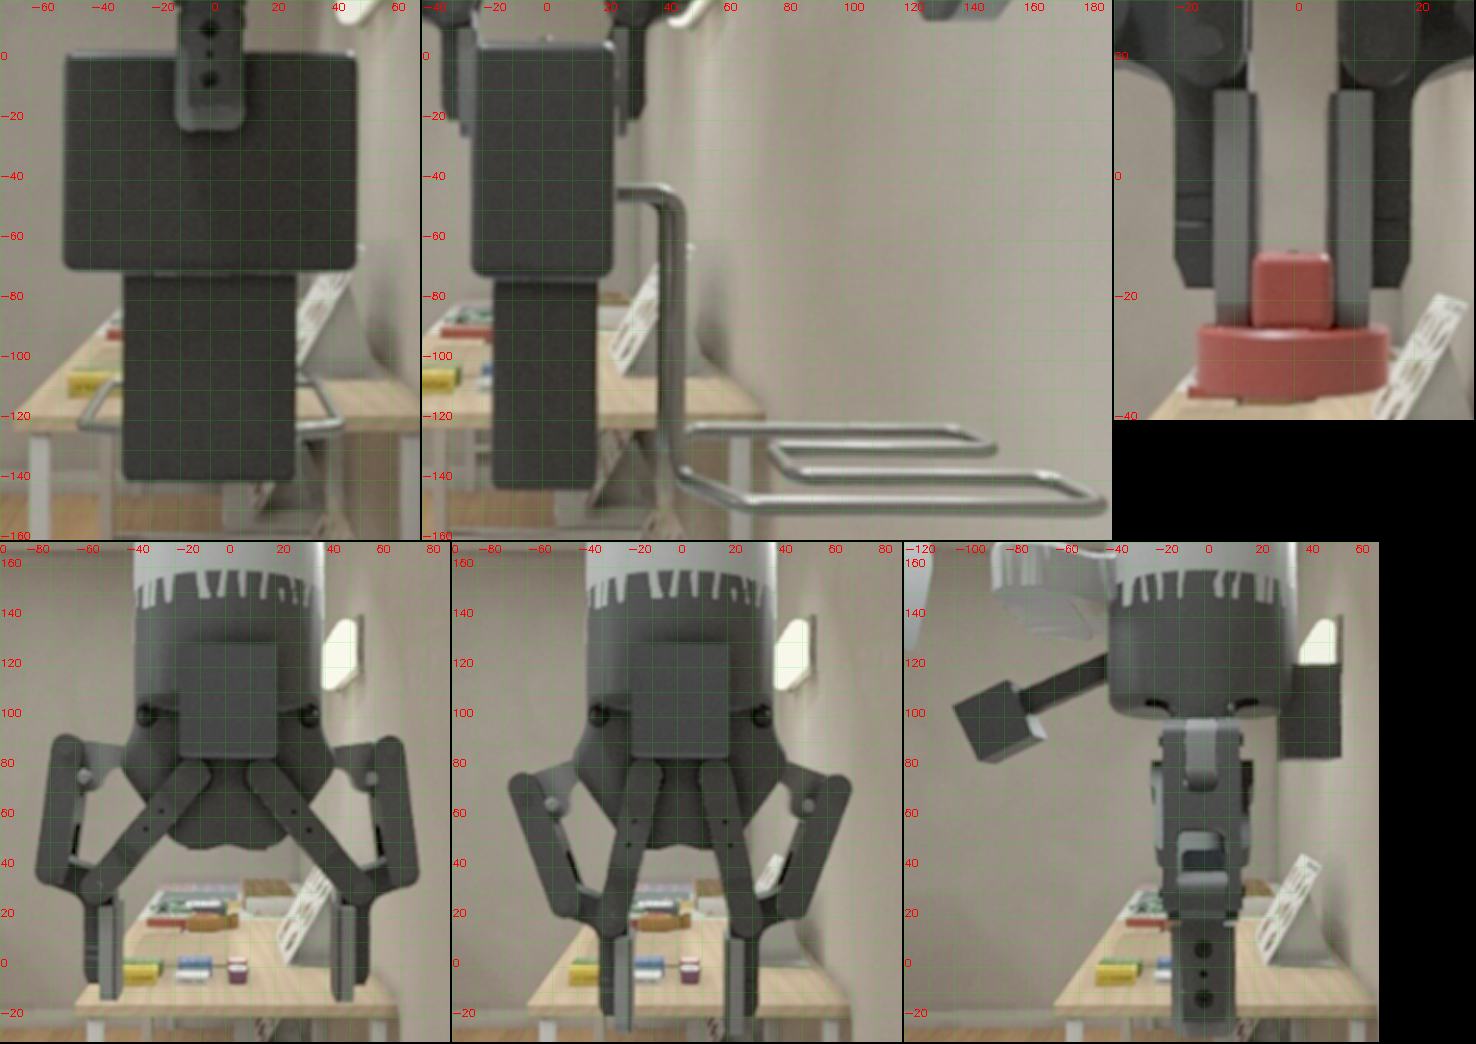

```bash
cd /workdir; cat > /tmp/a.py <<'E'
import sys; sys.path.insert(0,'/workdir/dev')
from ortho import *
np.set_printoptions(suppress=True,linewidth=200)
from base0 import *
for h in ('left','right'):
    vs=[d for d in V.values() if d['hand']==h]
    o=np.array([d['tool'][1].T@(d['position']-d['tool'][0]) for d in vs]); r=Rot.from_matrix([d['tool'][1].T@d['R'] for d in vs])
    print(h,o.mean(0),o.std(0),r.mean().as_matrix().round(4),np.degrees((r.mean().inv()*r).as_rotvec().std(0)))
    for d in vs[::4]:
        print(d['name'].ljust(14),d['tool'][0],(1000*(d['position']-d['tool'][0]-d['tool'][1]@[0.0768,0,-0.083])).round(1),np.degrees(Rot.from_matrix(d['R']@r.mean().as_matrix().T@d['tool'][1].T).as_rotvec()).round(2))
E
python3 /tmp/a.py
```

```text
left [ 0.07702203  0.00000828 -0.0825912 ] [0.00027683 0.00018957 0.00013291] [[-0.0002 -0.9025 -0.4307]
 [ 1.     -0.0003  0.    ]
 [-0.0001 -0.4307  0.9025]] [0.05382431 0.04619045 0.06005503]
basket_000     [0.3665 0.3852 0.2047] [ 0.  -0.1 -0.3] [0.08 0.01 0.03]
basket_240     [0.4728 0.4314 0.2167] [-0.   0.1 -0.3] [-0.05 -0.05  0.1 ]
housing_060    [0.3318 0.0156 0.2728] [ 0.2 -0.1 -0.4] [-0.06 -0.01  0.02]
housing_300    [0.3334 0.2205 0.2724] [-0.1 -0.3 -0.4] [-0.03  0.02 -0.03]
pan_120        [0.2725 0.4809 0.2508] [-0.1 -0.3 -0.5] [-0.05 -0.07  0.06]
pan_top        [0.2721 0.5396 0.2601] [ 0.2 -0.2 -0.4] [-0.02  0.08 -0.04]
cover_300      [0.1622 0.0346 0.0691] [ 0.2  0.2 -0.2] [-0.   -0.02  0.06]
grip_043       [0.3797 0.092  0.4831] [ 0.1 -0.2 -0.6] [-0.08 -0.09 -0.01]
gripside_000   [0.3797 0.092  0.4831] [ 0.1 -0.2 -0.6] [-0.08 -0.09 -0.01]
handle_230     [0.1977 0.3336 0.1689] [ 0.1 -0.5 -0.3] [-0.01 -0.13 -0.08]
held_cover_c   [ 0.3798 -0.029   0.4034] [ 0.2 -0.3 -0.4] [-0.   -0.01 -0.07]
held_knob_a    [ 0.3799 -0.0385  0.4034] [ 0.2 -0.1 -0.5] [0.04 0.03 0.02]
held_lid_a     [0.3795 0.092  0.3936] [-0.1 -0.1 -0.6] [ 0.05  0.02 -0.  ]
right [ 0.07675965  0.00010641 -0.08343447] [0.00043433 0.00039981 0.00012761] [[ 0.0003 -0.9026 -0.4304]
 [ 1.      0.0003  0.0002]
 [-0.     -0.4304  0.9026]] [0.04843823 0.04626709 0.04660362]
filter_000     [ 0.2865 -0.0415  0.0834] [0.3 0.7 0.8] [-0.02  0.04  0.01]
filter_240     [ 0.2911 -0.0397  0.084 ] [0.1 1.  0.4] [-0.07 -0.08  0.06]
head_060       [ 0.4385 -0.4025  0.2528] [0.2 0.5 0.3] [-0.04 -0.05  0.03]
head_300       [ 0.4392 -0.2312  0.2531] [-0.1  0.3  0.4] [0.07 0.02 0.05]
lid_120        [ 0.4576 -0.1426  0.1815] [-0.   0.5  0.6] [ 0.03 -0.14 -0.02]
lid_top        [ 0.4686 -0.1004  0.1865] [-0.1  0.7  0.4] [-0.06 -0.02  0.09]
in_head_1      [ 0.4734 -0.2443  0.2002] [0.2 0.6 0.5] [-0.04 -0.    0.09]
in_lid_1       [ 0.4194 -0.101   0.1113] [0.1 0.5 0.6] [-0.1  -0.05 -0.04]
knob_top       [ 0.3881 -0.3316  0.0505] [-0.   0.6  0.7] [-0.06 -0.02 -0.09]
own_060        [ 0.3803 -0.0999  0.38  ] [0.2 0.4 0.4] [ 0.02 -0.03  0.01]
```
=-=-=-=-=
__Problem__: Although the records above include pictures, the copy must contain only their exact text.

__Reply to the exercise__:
```bash
cd /workdir; cat > /tmp/a.py <<'E'
import sys; sys.path.insert(0,'/workdir/dev')
from ortho import *
np.set_printoptions(suppress=True,linewidth=200)
from base0 import *
for h in ('left','right'):
    vs=[d for d in V.values() if d['hand']==h]
    o=np.array([d['tool'][1].T@(d['position']-d['tool'][0]) for d in vs]); r=Rot.from_matrix([d['tool'][1].T@d['R'] for d in vs])
    print(h,o.mean(0),o.std(0),r.mean().as_matrix().round(4),np.degrees((r.mean().inv()*r).as_rotvec().std(0)))
    for d in vs[::4]:
        print(d['name'].ljust(14),d['tool'][0],(1000*(d['position']-d['tool'][0]-d['tool'][1]@[0.0768,0,-0.083])).round(1),np.degrees(Rot.from_matrix(d['R']@r.mean().as_matrix().T@d['tool'][1].T).as_rotvec()).round(2))
E
python3 /tmp/a.py
```

```text
left [ 0.07702203  0.00000828 -0.0825912 ] [0.00027683 0.00018957 0.00013291] [[-0.0002 -0.9025 -0.4307]
 [ 1.     -0.0003  0.    ]
 [-0.0001 -0.4307  0.9025]] [0.05382431 0.04619045 0.06005503]
basket_000     [0.3665 0.3852 0.2047] [ 0.  -0.1 -0.3] [0.08 0.01 0.03]
basket_240     [0.4728 0.4314 0.2167] [-0.   0.1 -0.3] [-0.05 -0.05  0.1 ]
housing_060    [0.3318 0.0156 0.2728] [ 0.2 -0.1 -0.4] [-0.06 -0.01  0.02]
housing_300    [0.3334 0.2205 0.2724] [-0.1 -0.3 -0.4] [-0.03  0.02 -0.03]
pan_120        [0.2725 0.4809 0.2508] [-0.1 -0.3 -0.5] [-0.05 -0.07  0.06]
pan_top        [0.2721 0.5396 0.2601] [ 0.2 -0.2 -0.4] [-0.02  0.08 -0.04]
cover_300      [0.1622 0.0346 0.0691] [ 0.2  0.2 -0.2] [-0.   -0.02  0.06]
grip_043       [0.3797 0.092  0.4831] [ 0.1 -0.2 -0.6] [-0.08 -0.09 -0.01]
gripside_000   [0.3797 0.092  0.4831] [ 0.1 -0.2 -0.6] [-0.08 -0.09 -0.01]
handle_230     [0.1977 0.3336 0.1689] [ 0.1 -0.5 -0.3] [-0.01 -0.13 -0.08]
held_cover_c   [ 0.3798 -0.029   0.4034] [ 0.2 -0.3 -0.4] [-0.   -0.01 -0.07]
held_knob_a    [ 0.3799 -0.0385  0.4034] [ 0.2 -0.1 -0.5] [0.04 0.03 0.02]
held_lid_a     [0.3795 0.092  0.3936] [-0.1 -0.1 -0.6] [ 0.05  0.02 -0.  ]
right [ 0.07675965  0.00010641 -0.08343447] [0.00043433 0.00039981 0.00012761] [[ 0.0003 -0.9026 -0.4304]
 [ 1.      0.0003  0.0002]
 [-0.     -0.4304  0.9026]] [0.04843823 0.04626709 0.04660362]
filter_000     [ 0.2865 -0.0415  0.0834] [0.3 0.7 0.8] [-0.02  0.04  0.01]
filter_240     [ 0.2911 -0.0397  0.084 ] [0.1 1.  0.4] [-0.07 -0.08  0.06]
head_060       [ 0.4385 -0.4025  0.2528] [0.2 0.5 0.3] [-0.04 -0.05  0.03]
head_300       [ 0.4392 -0.2312  0.2531] [-0.1  0.3  0.4] [0.07 0.02 0.05]
lid_120        [ 0.4576 -0.1426  0.1815] [-0.   0.5  0.6] [ 0.03 -0.14 -0.02]
lid_top        [ 0.4686 -0.1004  0.1865] [-0.1  0.7  0.4] [-0.06 -0.02  0.09]
in_head_1      [ 0.4734 -0.2443  0.2002] [0.2 0.6 0.5] [-0.04 -0.    0.09]
in_lid_1       [ 0.4194 -0.101   0.1113] [0.1 0.5 0.6] [-0.1  -0.05 -0.04]
knob_top       [ 0.3881 -0.3316  0.0505] [-0.   0.6  0.7] [-0.06 -0.02 -0.09]
own_060        [ 0.3803 -0.0999  0.38  ] [0.2 0.4 0.4] [ 0.02 -0.03  0.01]
```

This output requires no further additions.